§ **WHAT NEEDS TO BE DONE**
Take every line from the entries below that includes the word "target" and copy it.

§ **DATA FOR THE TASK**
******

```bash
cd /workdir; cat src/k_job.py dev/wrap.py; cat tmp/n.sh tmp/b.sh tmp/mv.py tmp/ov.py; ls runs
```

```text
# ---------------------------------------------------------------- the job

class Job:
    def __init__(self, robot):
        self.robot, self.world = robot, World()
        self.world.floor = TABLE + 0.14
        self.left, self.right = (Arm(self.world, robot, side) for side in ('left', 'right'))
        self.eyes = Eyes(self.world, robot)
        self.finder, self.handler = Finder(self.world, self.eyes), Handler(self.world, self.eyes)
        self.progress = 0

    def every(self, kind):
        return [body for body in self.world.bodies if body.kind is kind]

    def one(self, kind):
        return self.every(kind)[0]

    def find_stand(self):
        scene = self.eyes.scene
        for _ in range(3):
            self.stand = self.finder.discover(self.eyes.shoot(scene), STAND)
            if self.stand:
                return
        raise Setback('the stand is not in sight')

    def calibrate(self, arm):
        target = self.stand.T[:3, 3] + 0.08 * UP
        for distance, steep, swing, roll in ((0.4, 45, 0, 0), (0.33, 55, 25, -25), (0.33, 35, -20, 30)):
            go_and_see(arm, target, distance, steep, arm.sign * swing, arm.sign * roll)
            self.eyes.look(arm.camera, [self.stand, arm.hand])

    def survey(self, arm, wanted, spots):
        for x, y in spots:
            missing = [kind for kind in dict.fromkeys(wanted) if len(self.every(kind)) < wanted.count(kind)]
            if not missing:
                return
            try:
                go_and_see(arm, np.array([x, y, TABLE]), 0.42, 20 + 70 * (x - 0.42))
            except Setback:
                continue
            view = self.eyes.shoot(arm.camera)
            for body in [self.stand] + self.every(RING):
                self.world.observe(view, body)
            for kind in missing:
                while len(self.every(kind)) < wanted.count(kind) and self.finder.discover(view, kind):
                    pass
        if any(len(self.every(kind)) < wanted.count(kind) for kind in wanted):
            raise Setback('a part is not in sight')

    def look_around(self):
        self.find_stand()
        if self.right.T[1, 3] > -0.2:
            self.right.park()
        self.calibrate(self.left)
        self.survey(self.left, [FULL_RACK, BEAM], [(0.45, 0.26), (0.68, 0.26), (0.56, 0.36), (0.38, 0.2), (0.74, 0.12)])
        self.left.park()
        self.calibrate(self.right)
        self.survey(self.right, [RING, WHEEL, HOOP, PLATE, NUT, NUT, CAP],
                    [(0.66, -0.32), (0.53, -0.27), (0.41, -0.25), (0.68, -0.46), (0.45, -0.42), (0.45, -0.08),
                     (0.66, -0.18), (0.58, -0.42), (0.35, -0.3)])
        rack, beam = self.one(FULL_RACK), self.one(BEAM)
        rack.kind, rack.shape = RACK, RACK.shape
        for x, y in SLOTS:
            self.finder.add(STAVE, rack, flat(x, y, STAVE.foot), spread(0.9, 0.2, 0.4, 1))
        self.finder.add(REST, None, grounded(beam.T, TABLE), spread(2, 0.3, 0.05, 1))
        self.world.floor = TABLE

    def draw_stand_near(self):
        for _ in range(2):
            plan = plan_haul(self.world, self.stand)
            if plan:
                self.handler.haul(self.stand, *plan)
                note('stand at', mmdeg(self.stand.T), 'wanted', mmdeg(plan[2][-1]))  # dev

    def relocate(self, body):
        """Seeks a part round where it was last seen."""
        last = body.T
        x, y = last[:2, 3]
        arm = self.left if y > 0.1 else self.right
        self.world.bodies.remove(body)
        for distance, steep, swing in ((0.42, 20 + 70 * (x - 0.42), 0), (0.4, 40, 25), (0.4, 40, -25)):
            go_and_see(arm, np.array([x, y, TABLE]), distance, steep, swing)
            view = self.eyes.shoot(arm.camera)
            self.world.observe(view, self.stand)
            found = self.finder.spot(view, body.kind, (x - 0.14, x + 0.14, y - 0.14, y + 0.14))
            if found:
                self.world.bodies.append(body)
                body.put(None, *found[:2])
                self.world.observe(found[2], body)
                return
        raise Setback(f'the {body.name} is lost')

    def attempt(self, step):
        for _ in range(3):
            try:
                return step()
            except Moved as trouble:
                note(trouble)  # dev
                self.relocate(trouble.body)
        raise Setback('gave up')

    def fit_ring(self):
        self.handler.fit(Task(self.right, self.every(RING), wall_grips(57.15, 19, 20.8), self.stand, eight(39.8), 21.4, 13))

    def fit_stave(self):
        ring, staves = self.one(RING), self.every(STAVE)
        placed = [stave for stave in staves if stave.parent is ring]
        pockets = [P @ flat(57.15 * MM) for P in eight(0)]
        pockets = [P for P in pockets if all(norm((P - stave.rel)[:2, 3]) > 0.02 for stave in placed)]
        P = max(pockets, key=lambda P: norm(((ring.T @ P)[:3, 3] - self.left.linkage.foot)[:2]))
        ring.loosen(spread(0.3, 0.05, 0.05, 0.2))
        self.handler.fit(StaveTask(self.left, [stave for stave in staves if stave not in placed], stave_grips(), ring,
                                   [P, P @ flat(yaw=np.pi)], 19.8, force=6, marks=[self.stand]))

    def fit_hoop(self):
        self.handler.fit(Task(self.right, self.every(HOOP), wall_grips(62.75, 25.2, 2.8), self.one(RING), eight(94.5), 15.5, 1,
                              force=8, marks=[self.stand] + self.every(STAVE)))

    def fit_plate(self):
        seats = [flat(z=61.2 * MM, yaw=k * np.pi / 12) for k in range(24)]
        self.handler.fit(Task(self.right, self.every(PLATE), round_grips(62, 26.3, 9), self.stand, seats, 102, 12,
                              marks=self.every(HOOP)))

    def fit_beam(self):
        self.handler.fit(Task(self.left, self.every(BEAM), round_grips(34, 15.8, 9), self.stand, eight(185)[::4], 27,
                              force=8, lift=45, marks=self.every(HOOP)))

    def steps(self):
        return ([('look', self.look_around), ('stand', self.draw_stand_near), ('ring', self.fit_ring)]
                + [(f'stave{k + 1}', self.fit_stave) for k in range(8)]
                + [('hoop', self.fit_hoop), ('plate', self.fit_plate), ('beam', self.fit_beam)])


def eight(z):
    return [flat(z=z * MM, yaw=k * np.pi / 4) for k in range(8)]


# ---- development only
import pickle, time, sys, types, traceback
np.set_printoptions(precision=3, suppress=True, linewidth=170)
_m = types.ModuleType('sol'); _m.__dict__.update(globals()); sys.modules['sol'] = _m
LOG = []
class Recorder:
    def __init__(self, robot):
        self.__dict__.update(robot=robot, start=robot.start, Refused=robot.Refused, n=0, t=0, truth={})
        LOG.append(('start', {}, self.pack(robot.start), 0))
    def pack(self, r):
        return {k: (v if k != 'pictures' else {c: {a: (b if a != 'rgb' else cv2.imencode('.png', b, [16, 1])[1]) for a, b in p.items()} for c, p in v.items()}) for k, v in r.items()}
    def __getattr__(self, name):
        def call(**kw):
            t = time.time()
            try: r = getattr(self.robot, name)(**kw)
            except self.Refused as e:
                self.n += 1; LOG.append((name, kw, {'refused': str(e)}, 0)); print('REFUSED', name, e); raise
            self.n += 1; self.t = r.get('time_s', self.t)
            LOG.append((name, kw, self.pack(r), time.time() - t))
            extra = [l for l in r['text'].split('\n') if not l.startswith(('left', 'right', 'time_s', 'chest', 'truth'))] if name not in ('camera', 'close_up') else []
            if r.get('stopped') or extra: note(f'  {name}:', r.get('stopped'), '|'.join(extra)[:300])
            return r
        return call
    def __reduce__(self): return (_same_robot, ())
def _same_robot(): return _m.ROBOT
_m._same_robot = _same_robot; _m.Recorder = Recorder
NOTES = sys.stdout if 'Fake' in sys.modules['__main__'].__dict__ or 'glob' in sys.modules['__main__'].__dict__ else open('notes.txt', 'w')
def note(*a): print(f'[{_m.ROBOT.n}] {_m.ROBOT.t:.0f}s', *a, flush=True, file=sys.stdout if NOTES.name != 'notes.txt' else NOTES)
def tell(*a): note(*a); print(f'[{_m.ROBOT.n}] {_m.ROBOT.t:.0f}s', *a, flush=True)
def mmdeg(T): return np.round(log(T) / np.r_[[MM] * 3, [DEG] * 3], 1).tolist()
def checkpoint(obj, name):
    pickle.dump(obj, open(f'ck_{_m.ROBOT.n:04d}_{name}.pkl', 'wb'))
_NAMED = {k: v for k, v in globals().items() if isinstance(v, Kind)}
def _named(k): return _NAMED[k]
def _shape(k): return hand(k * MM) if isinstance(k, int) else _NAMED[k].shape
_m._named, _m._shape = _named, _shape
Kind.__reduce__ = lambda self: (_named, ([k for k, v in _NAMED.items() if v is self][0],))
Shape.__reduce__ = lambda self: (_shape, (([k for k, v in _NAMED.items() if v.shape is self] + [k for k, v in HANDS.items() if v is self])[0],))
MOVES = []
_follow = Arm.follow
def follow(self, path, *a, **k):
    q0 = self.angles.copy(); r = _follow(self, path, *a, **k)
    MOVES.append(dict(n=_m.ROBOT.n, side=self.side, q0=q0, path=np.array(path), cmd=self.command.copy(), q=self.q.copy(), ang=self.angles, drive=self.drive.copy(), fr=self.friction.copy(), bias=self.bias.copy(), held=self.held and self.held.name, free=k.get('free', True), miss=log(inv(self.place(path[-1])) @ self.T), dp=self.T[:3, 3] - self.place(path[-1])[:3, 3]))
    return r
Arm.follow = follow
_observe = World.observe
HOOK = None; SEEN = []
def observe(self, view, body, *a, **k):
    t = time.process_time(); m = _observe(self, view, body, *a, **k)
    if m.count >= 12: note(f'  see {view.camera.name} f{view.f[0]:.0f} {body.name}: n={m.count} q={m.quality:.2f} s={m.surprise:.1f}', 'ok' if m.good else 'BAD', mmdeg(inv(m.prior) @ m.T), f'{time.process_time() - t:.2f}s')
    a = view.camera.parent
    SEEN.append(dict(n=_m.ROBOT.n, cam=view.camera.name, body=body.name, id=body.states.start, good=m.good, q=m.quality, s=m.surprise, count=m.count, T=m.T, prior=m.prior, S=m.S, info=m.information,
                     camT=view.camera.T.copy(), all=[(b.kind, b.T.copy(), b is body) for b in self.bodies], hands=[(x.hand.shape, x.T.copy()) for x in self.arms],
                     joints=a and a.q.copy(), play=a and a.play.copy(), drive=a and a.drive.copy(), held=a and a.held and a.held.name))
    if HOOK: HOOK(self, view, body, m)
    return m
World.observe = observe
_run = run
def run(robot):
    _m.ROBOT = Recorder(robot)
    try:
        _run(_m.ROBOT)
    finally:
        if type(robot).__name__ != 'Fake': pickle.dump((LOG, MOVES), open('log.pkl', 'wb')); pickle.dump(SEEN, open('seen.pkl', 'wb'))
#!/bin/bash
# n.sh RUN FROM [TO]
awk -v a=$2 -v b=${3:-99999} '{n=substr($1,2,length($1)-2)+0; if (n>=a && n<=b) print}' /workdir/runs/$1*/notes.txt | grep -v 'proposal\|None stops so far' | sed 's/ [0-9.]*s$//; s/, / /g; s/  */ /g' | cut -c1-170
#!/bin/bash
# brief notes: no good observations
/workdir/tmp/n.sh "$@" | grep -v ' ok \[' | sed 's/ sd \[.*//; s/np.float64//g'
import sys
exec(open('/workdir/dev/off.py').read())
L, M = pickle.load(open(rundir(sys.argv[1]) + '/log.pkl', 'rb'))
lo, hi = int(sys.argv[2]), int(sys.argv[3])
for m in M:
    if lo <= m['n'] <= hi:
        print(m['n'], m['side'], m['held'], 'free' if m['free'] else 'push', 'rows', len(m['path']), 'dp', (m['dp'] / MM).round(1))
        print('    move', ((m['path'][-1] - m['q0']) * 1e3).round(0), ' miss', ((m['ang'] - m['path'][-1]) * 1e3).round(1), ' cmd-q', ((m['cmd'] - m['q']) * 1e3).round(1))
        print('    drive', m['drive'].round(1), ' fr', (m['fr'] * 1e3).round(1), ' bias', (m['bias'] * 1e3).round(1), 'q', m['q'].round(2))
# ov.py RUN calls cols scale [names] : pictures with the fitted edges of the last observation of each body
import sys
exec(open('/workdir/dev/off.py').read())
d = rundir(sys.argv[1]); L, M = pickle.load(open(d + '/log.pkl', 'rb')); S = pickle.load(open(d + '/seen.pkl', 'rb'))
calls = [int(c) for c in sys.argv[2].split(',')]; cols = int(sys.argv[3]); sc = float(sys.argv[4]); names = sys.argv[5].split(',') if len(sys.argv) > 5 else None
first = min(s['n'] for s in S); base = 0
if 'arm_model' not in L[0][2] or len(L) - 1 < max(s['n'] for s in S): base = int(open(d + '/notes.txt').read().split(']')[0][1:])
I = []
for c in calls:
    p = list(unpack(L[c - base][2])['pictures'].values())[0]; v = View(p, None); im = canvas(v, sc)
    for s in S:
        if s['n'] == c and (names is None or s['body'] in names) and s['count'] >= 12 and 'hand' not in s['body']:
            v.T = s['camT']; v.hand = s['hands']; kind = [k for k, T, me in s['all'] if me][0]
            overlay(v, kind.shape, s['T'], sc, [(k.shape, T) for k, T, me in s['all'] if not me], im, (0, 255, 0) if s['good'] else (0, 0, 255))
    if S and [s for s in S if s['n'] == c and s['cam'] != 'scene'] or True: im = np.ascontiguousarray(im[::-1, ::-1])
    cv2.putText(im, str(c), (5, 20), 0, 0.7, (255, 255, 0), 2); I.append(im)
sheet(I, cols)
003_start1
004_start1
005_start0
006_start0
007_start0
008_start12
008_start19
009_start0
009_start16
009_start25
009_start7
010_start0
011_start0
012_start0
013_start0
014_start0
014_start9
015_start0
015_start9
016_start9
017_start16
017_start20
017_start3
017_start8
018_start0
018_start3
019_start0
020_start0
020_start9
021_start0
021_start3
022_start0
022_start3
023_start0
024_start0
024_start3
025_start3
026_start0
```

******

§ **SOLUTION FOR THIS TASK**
        target = self.stand.T[:3, 3] + 0.08 * UP
            go_and_see(arm, target, distance, steep, arm.sign * swing, arm.sign * roll)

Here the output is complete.